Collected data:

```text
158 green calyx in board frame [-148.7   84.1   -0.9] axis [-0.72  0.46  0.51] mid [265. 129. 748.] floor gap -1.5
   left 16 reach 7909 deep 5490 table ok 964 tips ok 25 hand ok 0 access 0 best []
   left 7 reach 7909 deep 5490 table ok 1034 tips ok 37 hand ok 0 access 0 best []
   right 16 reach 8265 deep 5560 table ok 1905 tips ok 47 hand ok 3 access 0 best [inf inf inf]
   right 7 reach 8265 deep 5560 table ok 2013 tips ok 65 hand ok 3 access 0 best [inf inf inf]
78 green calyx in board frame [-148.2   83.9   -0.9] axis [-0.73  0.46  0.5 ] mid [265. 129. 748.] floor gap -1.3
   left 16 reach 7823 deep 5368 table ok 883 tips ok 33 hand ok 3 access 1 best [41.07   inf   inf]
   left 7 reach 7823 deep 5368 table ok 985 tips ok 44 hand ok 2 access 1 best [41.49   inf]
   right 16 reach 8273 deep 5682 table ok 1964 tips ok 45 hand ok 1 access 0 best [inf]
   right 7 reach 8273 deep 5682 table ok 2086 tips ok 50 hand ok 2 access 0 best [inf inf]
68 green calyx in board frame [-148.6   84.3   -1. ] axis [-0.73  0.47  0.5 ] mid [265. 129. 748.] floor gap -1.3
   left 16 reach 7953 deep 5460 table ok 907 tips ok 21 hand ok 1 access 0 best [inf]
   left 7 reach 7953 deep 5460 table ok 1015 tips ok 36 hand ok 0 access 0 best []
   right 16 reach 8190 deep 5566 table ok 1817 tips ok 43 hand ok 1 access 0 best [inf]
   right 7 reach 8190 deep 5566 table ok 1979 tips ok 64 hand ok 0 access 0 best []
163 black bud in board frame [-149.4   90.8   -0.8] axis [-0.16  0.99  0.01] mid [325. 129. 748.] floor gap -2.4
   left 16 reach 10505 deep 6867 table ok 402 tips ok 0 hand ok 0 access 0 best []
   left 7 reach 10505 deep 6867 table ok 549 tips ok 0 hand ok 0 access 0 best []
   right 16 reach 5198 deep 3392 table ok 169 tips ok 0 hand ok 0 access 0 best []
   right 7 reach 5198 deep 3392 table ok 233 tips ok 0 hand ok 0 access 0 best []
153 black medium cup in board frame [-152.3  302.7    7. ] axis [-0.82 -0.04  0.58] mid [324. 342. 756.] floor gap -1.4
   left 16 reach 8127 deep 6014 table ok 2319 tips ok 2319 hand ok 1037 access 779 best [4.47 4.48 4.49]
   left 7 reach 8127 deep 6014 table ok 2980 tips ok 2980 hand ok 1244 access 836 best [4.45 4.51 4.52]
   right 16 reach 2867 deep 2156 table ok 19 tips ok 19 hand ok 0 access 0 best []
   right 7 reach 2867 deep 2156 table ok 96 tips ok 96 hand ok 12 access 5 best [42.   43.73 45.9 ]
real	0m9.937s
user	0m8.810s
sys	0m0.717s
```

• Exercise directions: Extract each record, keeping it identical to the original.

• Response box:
```text
158 green calyx in board frame [-148.7   84.1   -0.9] axis [-0.72  0.46  0.51] mid [265. 129. 748.] floor gap -1.5
   left 16 reach 7909 deep 5490 table ok 964 tips ok 25 hand ok 0 access 0 best []
   left 7 reach 7909 deep 5490 table ok 1034 tips ok 37 hand ok 0 access 0 best []
   right 16 reach 8265 deep 5560 table ok 1905 tips ok 47 hand ok 3 access 0 best [inf inf inf]
   right 7 reach 8265 deep 5560 table ok 2013 tips ok 65 hand ok 3 access 0 best [inf inf inf]
78 green calyx in board frame [-148.2   83.9   -0.9] axis [-0.73  0.46  0.5 ] mid [265. 129. 748.] floor gap -1.3
   left 16 reach 7823 deep 5368 table ok 883 tips ok 33 hand ok 3 access 1 best [41.07   inf   inf]
   left 7 reach 7823 deep 5368 table ok 985 tips ok 44 hand ok 2 access 1 best [41.49   inf]
   right 16 reach 8273 deep 5682 table ok 1964 tips ok 45 hand ok 1 access 0 best [inf]
   right 7 reach 8273 deep 5682 table ok 2086 tips ok 50 hand ok 2 access 0 best [inf inf]
68 green calyx in board frame [-148.6   84.3   -1. ] axis [-0.73  0.47  0.5 ] mid [265. 129. 748.] floor gap -1.3
   left 16 reach 7953 deep 5460 table ok 907 tips ok 21 hand ok 1 access 0 best [inf]
   left 7 reach 7953 deep 5460 table ok 1015 tips ok 36 hand ok 0 access 0 best []
   right 16 reach 8190 deep 5566 table ok 1817 tips ok 43 hand ok 1 access 0 best [inf]
   right 7 reach 8190 deep 5566 table ok 1979 tips ok 64 hand ok 0 access 0 best []
163 black bud in board frame [-149.4   90.8   -0.8] axis [-0.16  0.99  0.01] mid [325. 129. 748.] floor gap -2.4
   left 16 reach 10505 deep 6867 table ok 402 tips ok 0 hand ok 0 access 0 best []
   left 7 reach 10505 deep 6867 table ok 549 tips ok 0 hand ok 0 access 0 best []
   right 16 reach 5198 deep 3392 table ok 169 tips ok 0 hand ok 0 access 0 best []
   right 7 reach 5198 deep 3392 table ok 233 tips ok 0 hand ok 0 access 0 best []
153 black medium cup in board frame [-152.3  302.7    7. ] axis [-0.82 -0.04  0.58] mid [324. 342. 756.] floor gap -1.4
   left 16 reach 8127 deep 6014 table ok 2319 tips ok 2319 hand ok 1037 access 779 best [4.47 4.48 4.49]
   left 7 reach 8127 deep 6014 table ok 2980 tips ok 2980 hand ok 1244 access 836 best [4.45 4.51 4.52]
   right 16 reach 2867 deep 2156 table ok 19 tips ok 19 hand ok 0 access 0 best []
   right 7 reach 2867 deep 2156 table ok 96 tips ok 96 hand ok 12 access 5 best [42.   43.73 45.9 ]
real	0m9.937s
user	0m8.810s
sys	0m0.717s
```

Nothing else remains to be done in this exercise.